Which of the following is one of the Five Fundamental Questions? Select one: a. How much should the society save? b. Who should appoint the head of the central bank? c. What goods and services will be produced? d. Which products will be in scarce supply and which in excess supply?

c

According to the law of diminishing marginal returns, eventually: Select one: a. Additional inputs will no longer generate average output b. The additional inputs necessary to produce an additional unit of output will diminish c. Output must fall and then rise as additional units of input are employed d. The additional output generated by additional units of an input will diminish

d

Competition means that: Select one: a. sellers can manipulate market price by causing product scarcities. b. a product can be purchased at a number of different prices. c. there is more than one seller in a market. d. there are independently-acting buyers and sellers in each market.

d

Economic profit for a company is defined as the total revenues of the firm minus the: Select one: a. Explicit costs of production b. Accounting profit c. Implicit cost of production d. Opportunity cost of all resources

d

Marginal cost can be defined as the: Select one: a. Change in fixed cost resulting from one more unit of production b. Difference between fixed and variable cost at any level of output c. Difference between price and average total cost at the profit-maximizing level of output d. Amount which one more unit of output adds to total cost

d

The French term "laissez-faire" means: Select one: a. "circular flow." b. "public ownership." c. "there is no free lunch." d. "let it be."

d

The dollar votes of consumers ultimately determine the composition of output and the allocation of resources in a market economy.
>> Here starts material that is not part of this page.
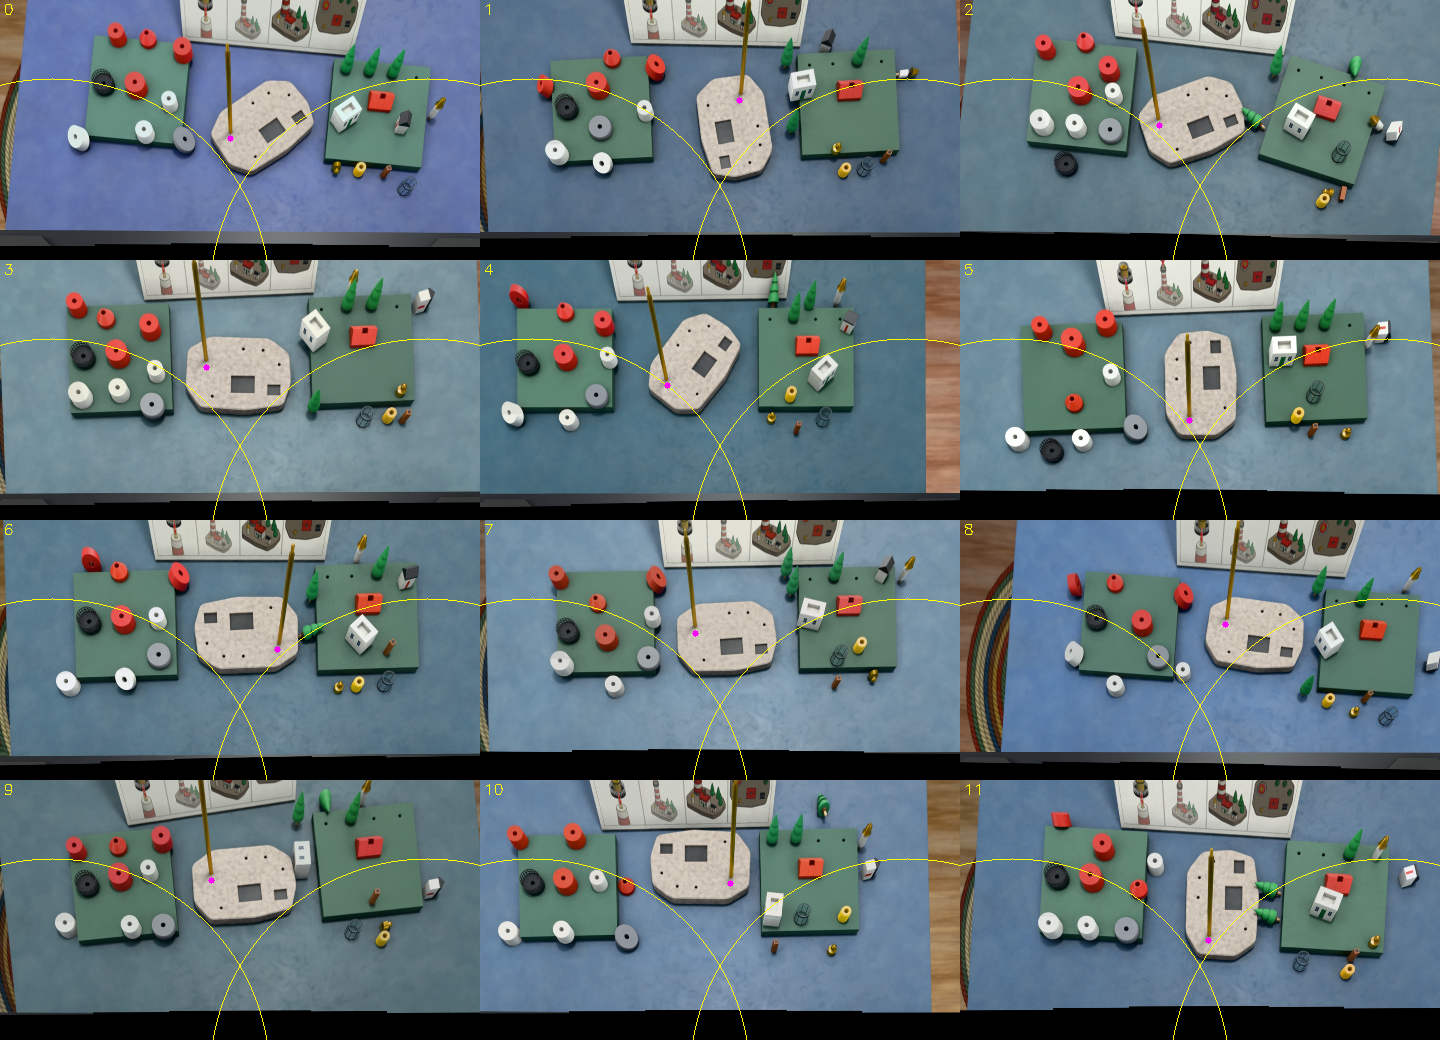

This statement best describes the concept of: Select one: a. derived demand. b. market failure. c. the invisible hand. d. consumer sovereignty.

d

The invisible hand promotes society's interests because: Select one: a. individuals will produce goods for others out of concern for their fellow human beings. b. it makes sure that everyone wins from competition in the market. c. government regulation pushes business into producing the right mix of goods and services. d. individuals pursuing their self-interest will try to produce goods and services that people in society want and are willing to purchase.

d

The short run is a time period in which: Select one: a. The level of output is fixed b. All resources are fixed c. The size of the production plant is variable d. Some resources are fixed and others are variable

d

The simple circular flow model shows that: Select one: a. businesses are on the buying side of the product market and on the selling side of the resource market. b. businesses are on the selling side of both product and resource markets. c. households are on the buying side of both product and resource markets. d. households are on the selling side of the resource market and on the buying side of the product market.

d

The two general types of economic systems that exist today are: Select one: a. market systems and capitalism. b. socialism and central planning. c. laissez faire systems and pure command systems. d. market systems and command systems.

d

Well-defined property rights: Select one: a. discourage investment and growth. b. discourage hard work. c. impede exchange. d. encourage owners to maintain or improve their property.